И равнодушен к славе и хуле

 

У бансури звук хрипловатый, словно слегка прокуренный; низкий, спокойный, глубокий. Если закрыть глаза, то сразу видишь Ганг - зелень воды, серебро песка, силуэты прибрежных храмов. Если открыть глаза, то видишь тринадцатиметровую кухню, розовые шкафчики, старую плиту, вид на москва-сити из окна.
Практически непередаваемое словами ощущение. Мы играем с братом, бансури и джембе, флейта и барабан, пять лет разницы, он закончил химфак МГУ и работает логистом, мы видимся от силы раз в полгода, у нас глаза абсолютно одинакового оттенка.
В прошлый раз мы играли вот так вдвоем (флейта и барабан, браслет с бубенцами у меня на лодыжке) ночью, на ступенях храма Шивы, стоящего на вершине горы, с которой открывается вид на три долины. В одной из долин кто-то вторил нам на конхе. С неба падали звезды, в голове звенела вечность, казалось, что прямо сейчас ты делаешь первый шаг из горящего дома.

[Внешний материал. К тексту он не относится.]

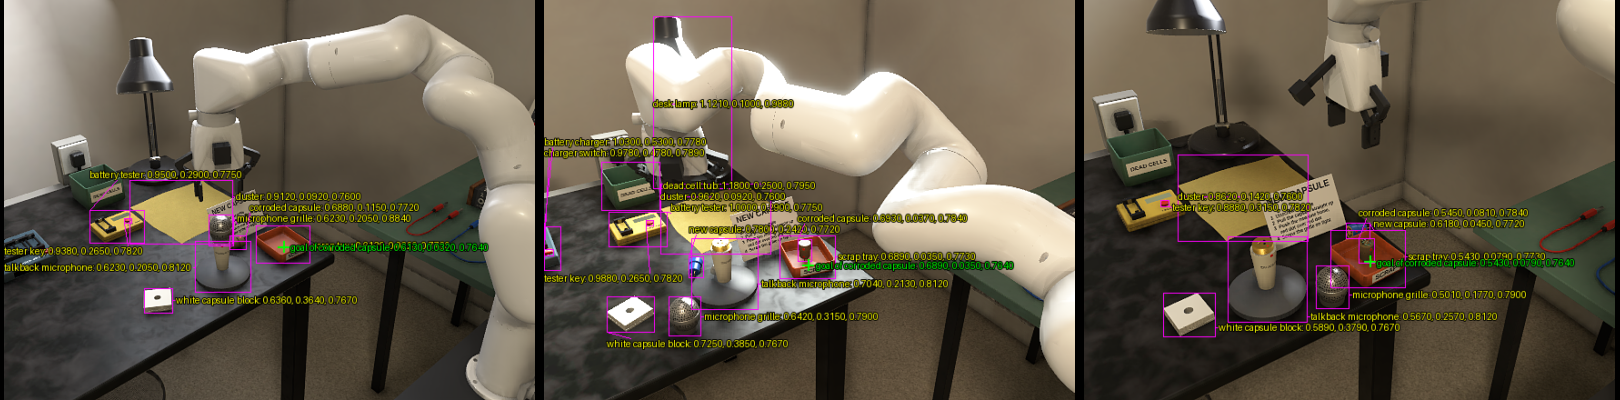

Это было месяц назад и за пять с лишним тысяч километров отсюда.
И вот я сижу на кухне, зажав коленками джембе, смотрю в окно, из которого видны уродливые высотки сити, и пытаюсь понять, есть ли разница между этой квартирой и той горой, между мной-месяц-назад и мной-сию-секунду, и сколько километров от меня до Ришикеша, и сколько километров от меня до брата, и сколько километров от меня до бога.
Я чертовски не хотела возвращаться из Индии; да что там, я была близка к тому, чтобы обнять колонну в аэропорту и хуй бы меня кто от нее отцепил, но не сложилось: там не было подходящих колонн.
И к лучшему. Потому что мне, кажется, безо всяких там колонн удалось не вернуться из Индии.


Я очень люблю эту фотку: на ней и Индия, и бансури, и брат. А это храм и дорога к храму. А здесь мы ночевали; вот примерно где-то там я и осталась если не навсегда, то по крайней мере надолго.